From early on I have been a caregiver. At first for mostly animals. My horses and then the farm with 70 milkers and at least 50 youngstock to care for.
We were treated with the delights and disappointments of birth and of course dealing with death. Both needing lots of care and attention and requiring both Dick and myself to be up at all hours and to work in the weather extremes, winter sub zero with snow, ice and wind and blazing hot sun with a steamy barn. I did better in winter. There was an order to our chores and it became a daily ritual caring for the farm.
As time went on my husband Dick suffered from bad knees and it became harder for him to do the things he used to do. Eventually he had a knee replacement and required lots of extra care. Thankfully he had less pain, but still limited abilities and he stood high on the replaced side but low on the other making him unbalanced. The other knee needed work too, but insurance refused to pay. (This after many years of paying for insurance ourselves as self employed people must.)
My Mom passed during our farming years and I helped my Dad with my mom but he was incredible in caring for her. Years went on and my Dad who managed to call his strong life force continued to tend to the property he and my Mom had restored and beautified. The doing it all alone left an empty feeling in his heart. I usually spent Sunday afternoon looking at all the beauty up there and doing projects in the yard or house.

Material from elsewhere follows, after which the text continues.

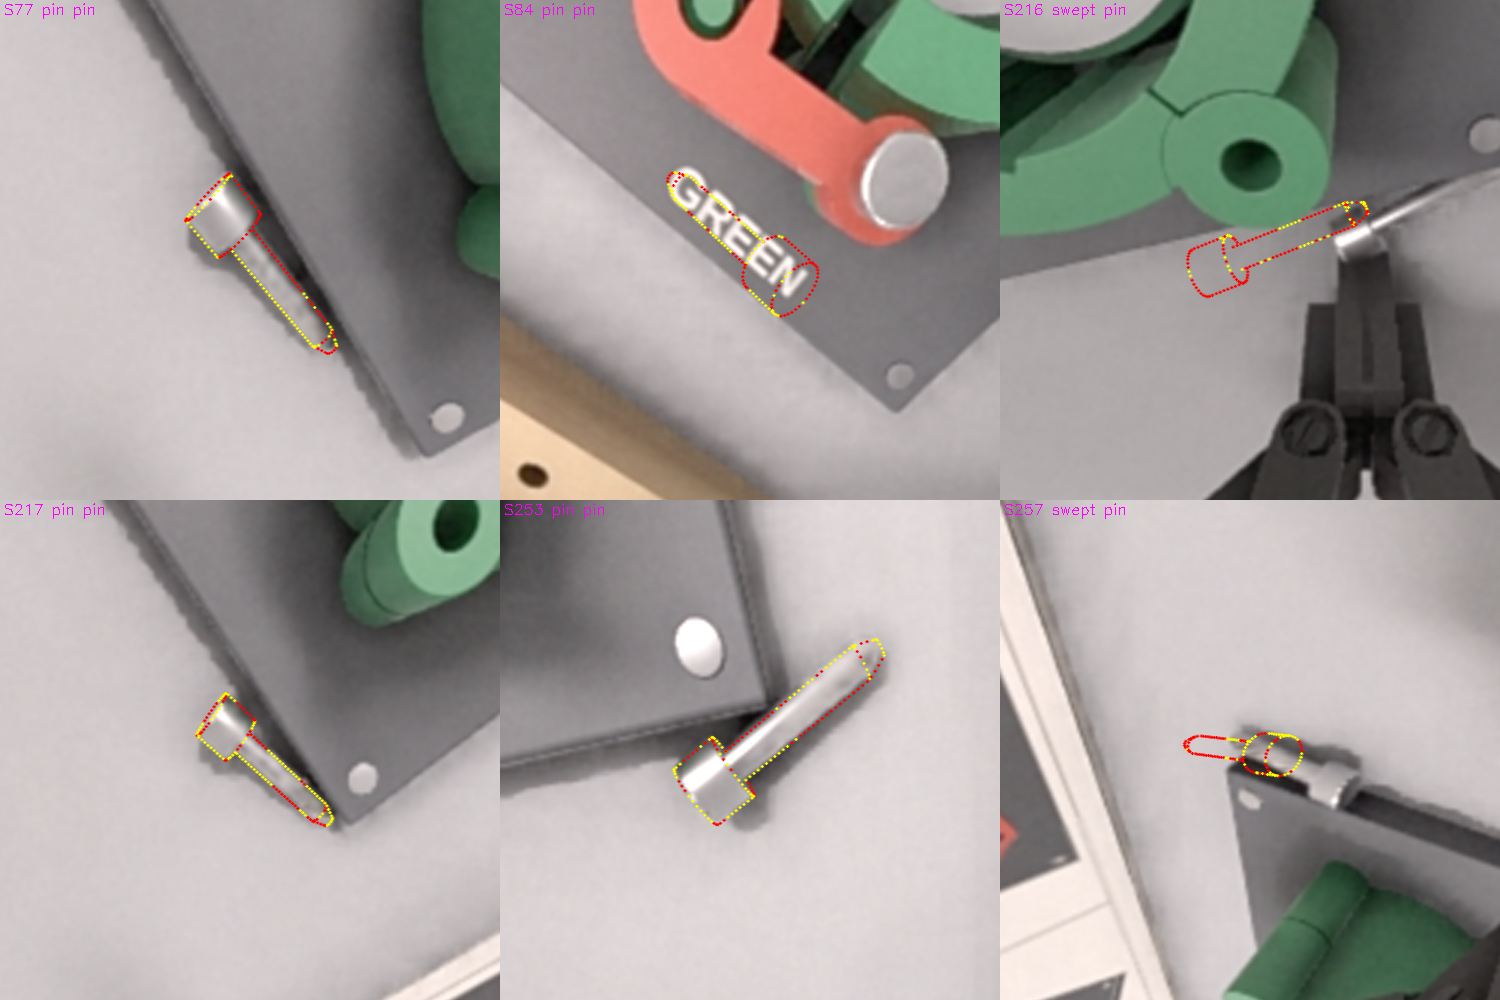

I called it heaven here on earth.
As years piled up, Dick could not do many things in the barn and there was a lot of heavy work I could not accomplish. I milked, at first with him, cared for the youngstock, cleaned the milkroom, handled the books and payroll and was in charge of the rotational grazing program we had. Dick had been in charge of the equipment and much of the veterinary herdsman care of the cows. He put out the feed in the outdoor bunks and he also wrote many articles for a grazing group. He was sent to Moldova one summer to assist the farmers there (It was like the 1940s there) to improve their land and utilize grazing for the good of farmers, livestock and land.
It became more and more difficult to hire people to do the work that Dick could no longer do. Prohibitive financially and finding helpers who could handle the work without a routine was inefficient. We faced having to sell our beloved farm.
This was physically and emotionally very hard and as I had my art and few animals, not having the farm broke his heart. We moved to the house that was part of the farm that my mom and Dad restored and were able to be there helping my Dad in his last years. I could not have done it alone.
After my Dad was was gone some of the shrubs and a few trees just disappeared. As did many of the gorgeous flower beds that were here when my Mom had them bursting out in bloom. I did not keep the huge vegetable garden that my parents did, only a few that I can maintain and enjoy eating.
I started new flowers and ferns and tried to maintain the beauty that my parents had created. Dick took care of the lawn but he never felt as good as when he mowed a hay or alfalfa field. As time went by, his memory became clouded and he had trouble remembering things. He also had health issues when he got pancreatic cancer and we went through treatments in Glens Falls for radiation every weekday for six weeks. There were also trips to different doctors for many other health reasons he was experiencing, and this really cut into my artwork time.
I became a full-time caregiver at that point. He and I would go to the gym and the store together, but later Dick might take off in the car and leave me at the store and forget where he had left me. And he’d be quite concerned about where I went, but we survived a few of those incidents and I spent more time at home keeping an eye on him, sneaking out to do yard work and help my animals.
He finally developed a very slow heart rhythm and went into the hospital and received a pacemaker, but his condition was so bad that he now lives in a nearby nursing home up the road from where I live, at Slate Valley Center. I am grateful that he is nearby and I visit him every day and I have more time to work on the yard and my animals, but I still always feel crowded and am finding it difficult to sneak in creative time. My creative time has turned into time with my camera just looking and experiencing the beauty around me for now.
But as the season warms as it is now, you will find me starting and finishing a few batik that have been brewing in my mind for quite some time.